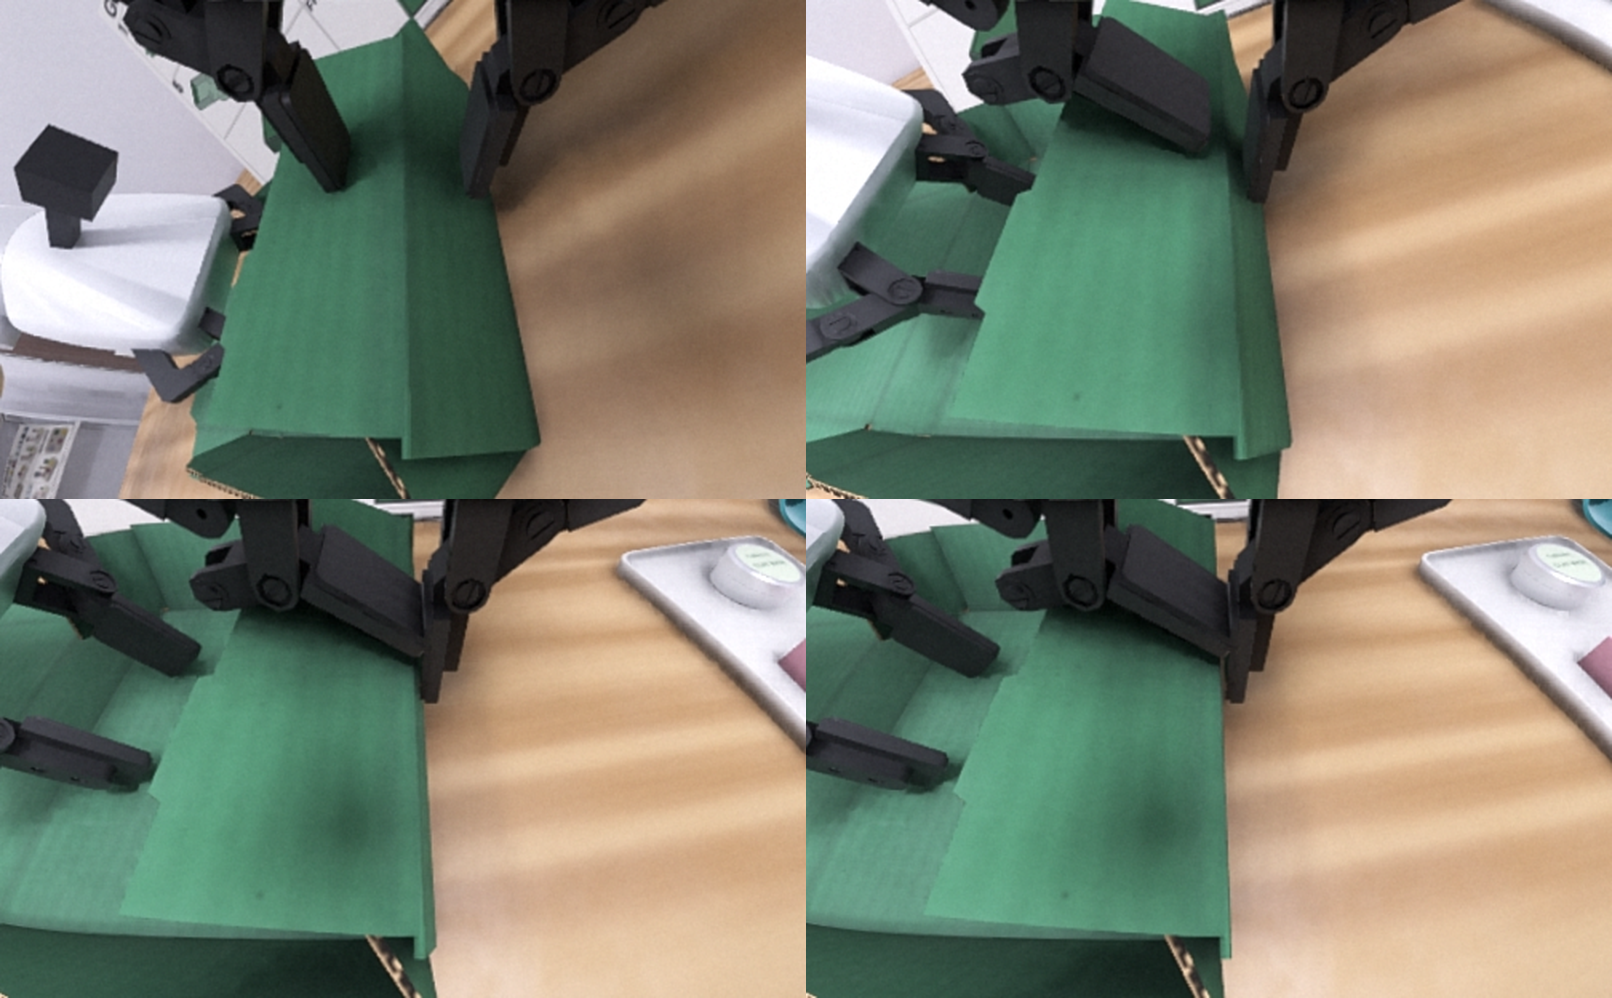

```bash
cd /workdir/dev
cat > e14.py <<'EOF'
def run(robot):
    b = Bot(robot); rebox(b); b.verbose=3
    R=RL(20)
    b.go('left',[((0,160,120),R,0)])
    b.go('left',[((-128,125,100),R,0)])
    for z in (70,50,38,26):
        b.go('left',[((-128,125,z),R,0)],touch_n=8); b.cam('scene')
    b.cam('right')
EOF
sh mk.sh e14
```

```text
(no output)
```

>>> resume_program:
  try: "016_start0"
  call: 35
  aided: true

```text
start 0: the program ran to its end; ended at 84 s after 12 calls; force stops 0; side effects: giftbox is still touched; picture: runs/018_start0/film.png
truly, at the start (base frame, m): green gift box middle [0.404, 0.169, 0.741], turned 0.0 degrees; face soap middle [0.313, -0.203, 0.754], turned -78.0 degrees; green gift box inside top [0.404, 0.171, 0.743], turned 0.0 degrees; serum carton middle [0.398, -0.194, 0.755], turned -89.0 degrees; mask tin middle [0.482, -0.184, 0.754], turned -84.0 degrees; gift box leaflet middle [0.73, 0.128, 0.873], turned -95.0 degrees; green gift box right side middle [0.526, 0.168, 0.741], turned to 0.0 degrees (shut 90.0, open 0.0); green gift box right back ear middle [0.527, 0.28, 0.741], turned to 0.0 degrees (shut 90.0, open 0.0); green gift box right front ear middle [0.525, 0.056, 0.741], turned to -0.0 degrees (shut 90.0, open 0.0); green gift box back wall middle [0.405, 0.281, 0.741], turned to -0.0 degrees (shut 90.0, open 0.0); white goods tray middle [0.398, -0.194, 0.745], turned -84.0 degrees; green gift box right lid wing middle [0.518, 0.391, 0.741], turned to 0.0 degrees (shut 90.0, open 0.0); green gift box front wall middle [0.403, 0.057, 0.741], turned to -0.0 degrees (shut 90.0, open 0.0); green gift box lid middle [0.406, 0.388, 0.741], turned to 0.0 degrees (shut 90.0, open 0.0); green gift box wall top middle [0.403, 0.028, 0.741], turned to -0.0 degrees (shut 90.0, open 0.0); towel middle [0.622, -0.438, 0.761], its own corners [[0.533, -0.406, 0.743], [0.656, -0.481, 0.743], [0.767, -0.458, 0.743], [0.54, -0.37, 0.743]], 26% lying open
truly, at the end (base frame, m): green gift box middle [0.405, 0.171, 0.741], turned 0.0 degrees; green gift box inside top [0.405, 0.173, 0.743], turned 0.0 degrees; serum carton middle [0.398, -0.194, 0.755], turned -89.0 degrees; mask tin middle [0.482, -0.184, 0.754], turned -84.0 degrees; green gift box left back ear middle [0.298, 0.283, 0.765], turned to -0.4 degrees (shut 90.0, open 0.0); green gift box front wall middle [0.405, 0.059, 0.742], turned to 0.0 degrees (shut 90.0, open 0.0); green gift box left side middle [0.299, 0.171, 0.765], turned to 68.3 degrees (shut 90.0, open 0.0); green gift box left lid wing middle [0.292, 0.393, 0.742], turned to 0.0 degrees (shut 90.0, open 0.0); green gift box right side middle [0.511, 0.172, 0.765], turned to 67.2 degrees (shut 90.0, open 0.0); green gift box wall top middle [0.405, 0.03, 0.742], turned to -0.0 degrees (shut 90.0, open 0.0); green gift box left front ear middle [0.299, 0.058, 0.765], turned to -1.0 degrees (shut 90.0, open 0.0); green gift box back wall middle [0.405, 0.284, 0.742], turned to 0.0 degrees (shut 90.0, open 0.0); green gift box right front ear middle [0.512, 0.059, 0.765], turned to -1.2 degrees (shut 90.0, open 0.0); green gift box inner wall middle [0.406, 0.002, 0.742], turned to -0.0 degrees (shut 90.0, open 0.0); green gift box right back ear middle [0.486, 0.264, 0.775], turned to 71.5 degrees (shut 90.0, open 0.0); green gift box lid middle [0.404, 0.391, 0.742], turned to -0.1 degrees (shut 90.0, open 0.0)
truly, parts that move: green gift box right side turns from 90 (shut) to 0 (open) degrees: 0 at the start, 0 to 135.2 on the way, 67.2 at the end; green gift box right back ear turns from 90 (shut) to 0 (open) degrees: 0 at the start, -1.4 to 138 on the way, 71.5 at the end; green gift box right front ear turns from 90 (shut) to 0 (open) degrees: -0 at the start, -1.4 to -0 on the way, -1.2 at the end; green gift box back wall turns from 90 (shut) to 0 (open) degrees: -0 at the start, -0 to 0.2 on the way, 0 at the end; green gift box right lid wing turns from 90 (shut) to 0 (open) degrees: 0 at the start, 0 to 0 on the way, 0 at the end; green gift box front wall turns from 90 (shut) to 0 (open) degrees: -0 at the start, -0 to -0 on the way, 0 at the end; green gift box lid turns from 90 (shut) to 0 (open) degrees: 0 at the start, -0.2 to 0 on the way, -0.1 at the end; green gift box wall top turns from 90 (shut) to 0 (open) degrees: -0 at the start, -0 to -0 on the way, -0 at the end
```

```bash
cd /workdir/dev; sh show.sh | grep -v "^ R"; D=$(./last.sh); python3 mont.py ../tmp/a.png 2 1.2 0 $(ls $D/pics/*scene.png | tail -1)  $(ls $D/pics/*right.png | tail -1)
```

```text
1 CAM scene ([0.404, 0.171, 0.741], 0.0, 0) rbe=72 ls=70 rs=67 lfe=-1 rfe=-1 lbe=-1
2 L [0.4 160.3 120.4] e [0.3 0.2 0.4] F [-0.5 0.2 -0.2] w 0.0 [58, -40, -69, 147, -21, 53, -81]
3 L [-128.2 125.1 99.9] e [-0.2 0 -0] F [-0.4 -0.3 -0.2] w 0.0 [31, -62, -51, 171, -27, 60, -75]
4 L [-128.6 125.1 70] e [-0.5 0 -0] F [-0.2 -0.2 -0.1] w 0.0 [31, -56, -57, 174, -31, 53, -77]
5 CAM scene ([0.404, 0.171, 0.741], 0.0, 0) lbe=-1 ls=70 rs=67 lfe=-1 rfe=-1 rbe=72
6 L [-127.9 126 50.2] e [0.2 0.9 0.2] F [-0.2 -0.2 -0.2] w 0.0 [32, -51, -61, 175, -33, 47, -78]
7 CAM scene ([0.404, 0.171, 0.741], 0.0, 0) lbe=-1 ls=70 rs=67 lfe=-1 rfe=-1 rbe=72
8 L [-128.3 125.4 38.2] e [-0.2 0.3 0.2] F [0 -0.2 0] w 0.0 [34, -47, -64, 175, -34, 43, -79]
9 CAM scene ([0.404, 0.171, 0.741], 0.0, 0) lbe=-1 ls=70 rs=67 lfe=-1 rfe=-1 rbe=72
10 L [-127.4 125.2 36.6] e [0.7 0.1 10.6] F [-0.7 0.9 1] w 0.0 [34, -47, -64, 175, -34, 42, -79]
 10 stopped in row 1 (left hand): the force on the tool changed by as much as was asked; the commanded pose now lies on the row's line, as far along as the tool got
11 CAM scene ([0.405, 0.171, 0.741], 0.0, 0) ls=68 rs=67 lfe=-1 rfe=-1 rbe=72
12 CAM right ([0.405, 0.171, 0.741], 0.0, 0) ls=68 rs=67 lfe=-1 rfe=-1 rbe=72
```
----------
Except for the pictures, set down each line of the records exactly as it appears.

```bash
cd /workdir/dev
cat > e14.py <<'EOF'
def run(robot):
    b = Bot(robot); rebox(b); b.verbose=3
    R=RL(20)
    b.go('left',[((0,160,120),R,0)])
    b.go('left',[((-128,125,100),R,0)])
    for z in (70,50,38,26):
        b.go('left',[((-128,125,z),R,0)],touch_n=8); b.cam('scene')
    b.cam('right')
EOF
sh mk.sh e14
```

```text
(no output)
```

>>> resume_program:
  try: "016_start0"
  call: 35
  aided: true

```text
start 0: the program ran to its end; ended at 84 s after 12 calls; force stops 0; side effects: giftbox is still touched; picture: runs/018_start0/film.png
truly, at the start (base frame, m): green gift box middle [0.404, 0.169, 0.741], turned 0.0 degrees; face soap middle [0.313, -0.203, 0.754], turned -78.0 degrees; green gift box inside top [0.404, 0.171, 0.743], turned 0.0 degrees; serum carton middle [0.398, -0.194, 0.755], turned -89.0 degrees; mask tin middle [0.482, -0.184, 0.754], turned -84.0 degrees; gift box leaflet middle [0.73, 0.128, 0.873], turned -95.0 degrees; green gift box right side middle [0.526, 0.168, 0.741], turned to 0.0 degrees (shut 90.0, open 0.0); green gift box right back ear middle [0.527, 0.28, 0.741], turned to 0.0 degrees (shut 90.0, open 0.0); green gift box right front ear middle [0.525, 0.056, 0.741], turned to -0.0 degrees (shut 90.0, open 0.0); green gift box back wall middle [0.405, 0.281, 0.741], turned to -0.0 degrees (shut 90.0, open 0.0); white goods tray middle [0.398, -0.194, 0.745], turned -84.0 degrees; green gift box right lid wing middle [0.518, 0.391, 0.741], turned to 0.0 degrees (shut 90.0, open 0.0); green gift box front wall middle [0.403, 0.057, 0.741], turned to -0.0 degrees (shut 90.0, open 0.0); green gift box lid middle [0.406, 0.388, 0.741], turned to 0.0 degrees (shut 90.0, open 0.0); green gift box wall top middle [0.403, 0.028, 0.741], turned to -0.0 degrees (shut 90.0, open 0.0); towel middle [0.622, -0.438, 0.761], its own corners [[0.533, -0.406, 0.743], [0.656, -0.481, 0.743], [0.767, -0.458, 0.743], [0.54, -0.37, 0.743]], 26% lying open
truly, at the end (base frame, m): green gift box middle [0.405, 0.171, 0.741], turned 0.0 degrees; green gift box inside top [0.405, 0.173, 0.743], turned 0.0 degrees; serum carton middle [0.398, -0.194, 0.755], turned -89.0 degrees; mask tin middle [0.482, -0.184, 0.754], turned -84.0 degrees; green gift box left back ear middle [0.298, 0.283, 0.765], turned to -0.4 degrees (shut 90.0, open 0.0); green gift box front wall middle [0.405, 0.059, 0.742], turned to 0.0 degrees (shut 90.0, open 0.0); green gift box left side middle [0.299, 0.171, 0.765], turned to 68.3 degrees (shut 90.0, open 0.0); green gift box left lid wing middle [0.292, 0.393, 0.742], turned to 0.0 degrees (shut 90.0, open 0.0); green gift box right side middle [0.511, 0.172, 0.765], turned to 67.2 degrees (shut 90.0, open 0.0); green gift box wall top middle [0.405, 0.03, 0.742], turned to -0.0 degrees (shut 90.0, open 0.0); green gift box left front ear middle [0.299, 0.058, 0.765], turned to -1.0 degrees (shut 90.0, open 0.0); green gift box back wall middle [0.405, 0.284, 0.742], turned to 0.0 degrees (shut 90.0, open 0.0); green gift box right front ear middle [0.512, 0.059, 0.765], turned to -1.2 degrees (shut 90.0, open 0.0); green gift box inner wall middle [0.406, 0.002, 0.742], turned to -0.0 degrees (shut 90.0, open 0.0); green gift box right back ear middle [0.486, 0.264, 0.775], turned to 71.5 degrees (shut 90.0, open 0.0); green gift box lid middle [0.404, 0.391, 0.742], turned to -0.1 degrees (shut 90.0, open 0.0)
truly, parts that move: green gift box right side turns from 90 (shut) to 0 (open) degrees: 0 at the start, 0 to 135.2 on the way, 67.2 at the end; green gift box right back ear turns from 90 (shut) to 0 (open) degrees: 0 at the start, -1.4 to 138 on the way, 71.5 at the end; green gift box right front ear turns from 90 (shut) to 0 (open) degrees: -0 at the start, -1.4 to -0 on the way, -1.2 at the end; green gift box back wall turns from 90 (shut) to 0 (open) degrees: -0 at the start, -0 to 0.2 on the way, 0 at the end; green gift box right lid wing turns from 90 (shut) to 0 (open) degrees: 0 at the start, 0 to 0 on the way, 0 at the end; green gift box front wall turns from 90 (shut) to 0 (open) degrees: -0 at the start, -0 to -0 on the way, 0 at the end; green gift box lid turns from 90 (shut) to 0 (open) degrees: 0 at the start, -0.2 to 0 on the way, -0.1 at the end; green gift box wall top turns from 90 (shut) to 0 (open) degrees: -0 at the start, -0 to -0 on the way, -0 at the end
```

```bash
cd /workdir/dev; sh show.sh | grep -v "^ R"; D=$(./last.sh); python3 mont.py ../tmp/a.png 2 1.2 0 $(ls $D/pics/*scene.png | tail -1)  $(ls $D/pics/*right.png | tail -1)
```

```text
1 CAM scene ([0.404, 0.171, 0.741], 0.0, 0) rbe=72 ls=70 rs=67 lfe=-1 rfe=-1 lbe=-1
2 L [0.4 160.3 120.4] e [0.3 0.2 0.4] F [-0.5 0.2 -0.2] w 0.0 [58, -40, -69, 147, -21, 53, -81]
3 L [-128.2 125.1 99.9] e [-0.2 0 -0] F [-0.4 -0.3 -0.2] w 0.0 [31, -62, -51, 171, -27, 60, -75]
4 L [-128.6 125.1 70] e [-0.5 0 -0] F [-0.2 -0.2 -0.1] w 0.0 [31, -56, -57, 174, -31, 53, -77]
5 CAM scene ([0.404, 0.171, 0.741], 0.0, 0) lbe=-1 ls=70 rs=67 lfe=-1 rfe=-1 rbe=72
6 L [-127.9 126 50.2] e [0.2 0.9 0.2] F [-0.2 -0.2 -0.2] w 0.0 [32, -51, -61, 175, -33, 47, -78]
7 CAM scene ([0.404, 0.171, 0.741], 0.0, 0) lbe=-1 ls=70 rs=67 lfe=-1 rfe=-1 rbe=72
8 L [-128.3 125.4 38.2] e [-0.2 0.3 0.2] F [0 -0.2 0] w 0.0 [34, -47, -64, 175, -34, 43, -79]
9 CAM scene ([0.404, 0.171, 0.741], 0.0, 0) lbe=-1 ls=70 rs=67 lfe=-1 rfe=-1 rbe=72
10 L [-127.4 125.2 36.6] e [0.7 0.1 10.6] F [-0.7 0.9 1] w 0.0 [34, -47, -64, 175, -34, 42, -79]
 10 stopped in row 1 (left hand): the force on the tool changed by as much as was asked; the commanded pose now lies on the row's line, as far along as the tool got
11 CAM scene ([0.405, 0.171, 0.741], 0.0, 0) ls=68 rs=67 lfe=-1 rfe=-1 rbe=72
12 CAM right ([0.405, 0.171, 0.741], 0.0, 0) ls=68 rs=67 lfe=-1 rfe=-1 rbe=72
```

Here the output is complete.